Während Städte wie Paris und Mailand starke Förderprogramme für unabhängige Designer bieten, ist die institutionelle Unterstützung in den USA begrenzt, ohne staatliche Finanzierung und mit wenigen großen Auszeichnungen. Der jährliche CFDA/Vogue Fashion Fund ist die renommierteste, der im Laufe der Jahre über 8 Millionen US-Dollar aus privat aufgebrachten Mitteln an Nachwuchstalente vergeben hat.
Durch FTUS möchte Gründerin Tania Fares die für amerikanische Designer verfügbare Unterstützung ausbauen. "Das System hier ist schnelllebig und hochkommerziell, aber die Unterstützung hält mit dieser Realität nicht Schritt", sagt sie im Rückblick auf die vierjährige Reise der Non-Profit-Organisation. "Es gibt starke Initiativen, aber nicht genug – insbesondere angesichts der Größe der Vereinigten Staaten."
Bei der vierten jährlichen FTUS-Preisverleihung in Hollywood, Los Angeles, bemerkte Fares: "Wir alle wissen, dass die Modebranche anspruchsvoll, wettbewerbsintensiv und ständig im Wandel ist – doch sie hat die Kraft, Menschen über Hintergründe und Unterschiede hinweg zusammenzubringen, um gemeinsam zu schaffen und voranzukommen."
Zane Li von der vor zwei Jahren gegründeten New Yorker Marke Lii gewann den Ready-to-Wear-Preis. Er dankte dem Fashion Trust US, der Jury, der Stylistin Kara Welch, die ihn zur Bewerbung ermutigt hatte, und seinem Ehemann, dem Stylisten Jason Rider.
Lis Mitfinalisten waren Ashlynn Park von Ashlyn, Keith Herron von Advisry sowie Maxwell Osborne und Kristy Chen von AnOnlyChild. Mit Ausnahme von Lii sind alle seit mindestens vier Jahren im Geschäft, was Fares' Ansatz mit FTUS widerspiegelt. "Es war mir sehr wichtig, die Grenze auf sieben Jahre festzulegen, nicht auf drei, vier oder fünf", erklärt sie. "Man ist also nicht mehr ganz jung; man ist etwas etablierter." Das Gremium bewertet auch die Geschäftsstruktur und Finanzen jeder Marke, um sicherzustellen, dass sie eine solide Grundlage haben, auf der FTUS aufbauen kann. Zu den früheren Ready-to-Wear-Preisträgern gehören Aisling Camps (2023), Charles Harbison von Harbison Studio (2024) und Rachel Scott von Diotima (2025).

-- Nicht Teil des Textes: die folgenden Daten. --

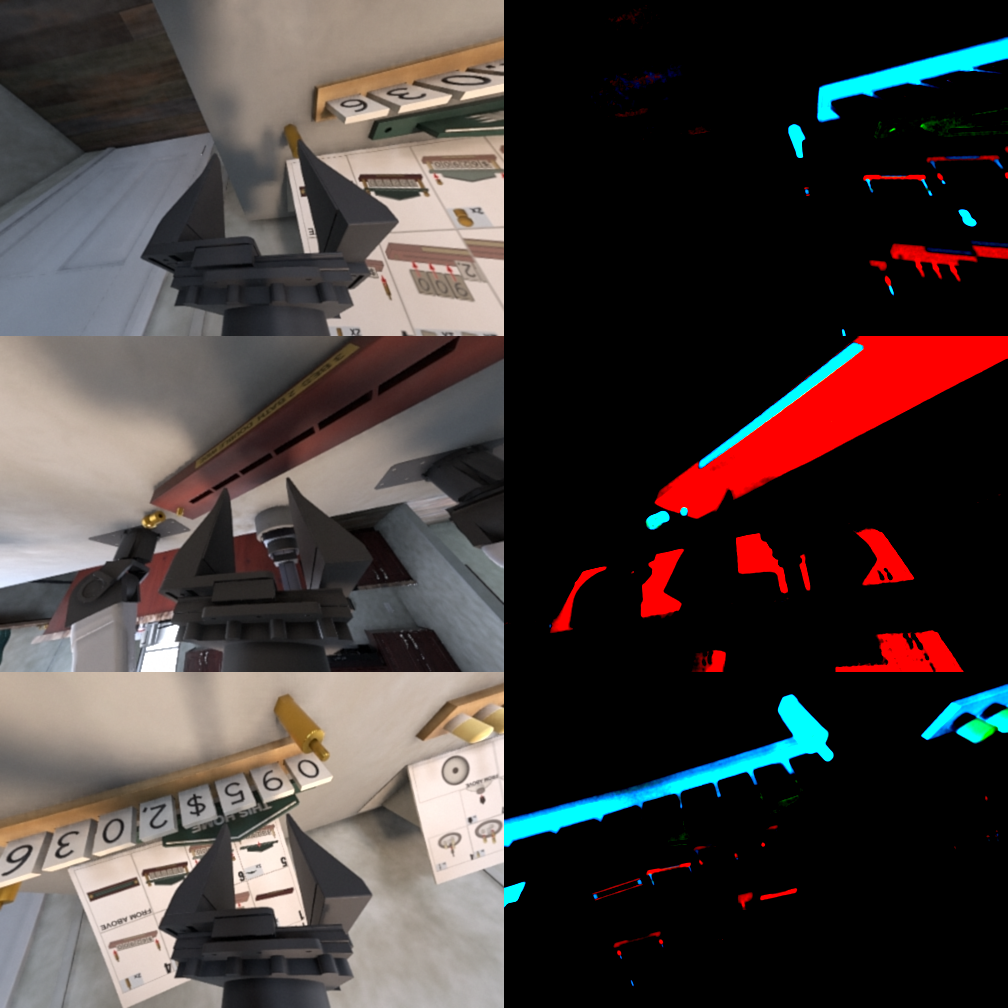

Die gleichen Kriterien gelten für die anderen Auszeichnungen des FTUS, mit Ausnahme des Graduate-Preises, der an Marcelle Barbosa von Amaramara ging. Josefina Baillères gewann den Schmuckpreis, Andrea Marron gewann den Accessoires-Preis, und Maxwell Osborne und Kristy Chen von AnOnlyChild gewannen den Nachhaltigkeitspreis, für den alle sechzehn Finalisten der anderen Kategorien berücksichtigt wurden.
Die Gesamtpreissumme in diesem Jahr beträgt 600.000 US-Dollar, die auf die vier Preise aufgeteilt werden, wobei die Aufteilung von der Unternehmensgröße der Gewinner bestimmt wird. Dieser Betrag ist höher als die Gesamtsumme von 525.000 US-Dollar im Vorjahr (FTUS gab keine Aufschlüsselung nach Preisen bekannt). Die Finanzierung stammt aus Spenden der 22 Förderer des FTUS, dem Kauf von Galatischen durch Marken und Organisationen (der im Vergleich zum Vorjahr gestiegen ist) sowie der Sponsoring-Unterstützung von Google.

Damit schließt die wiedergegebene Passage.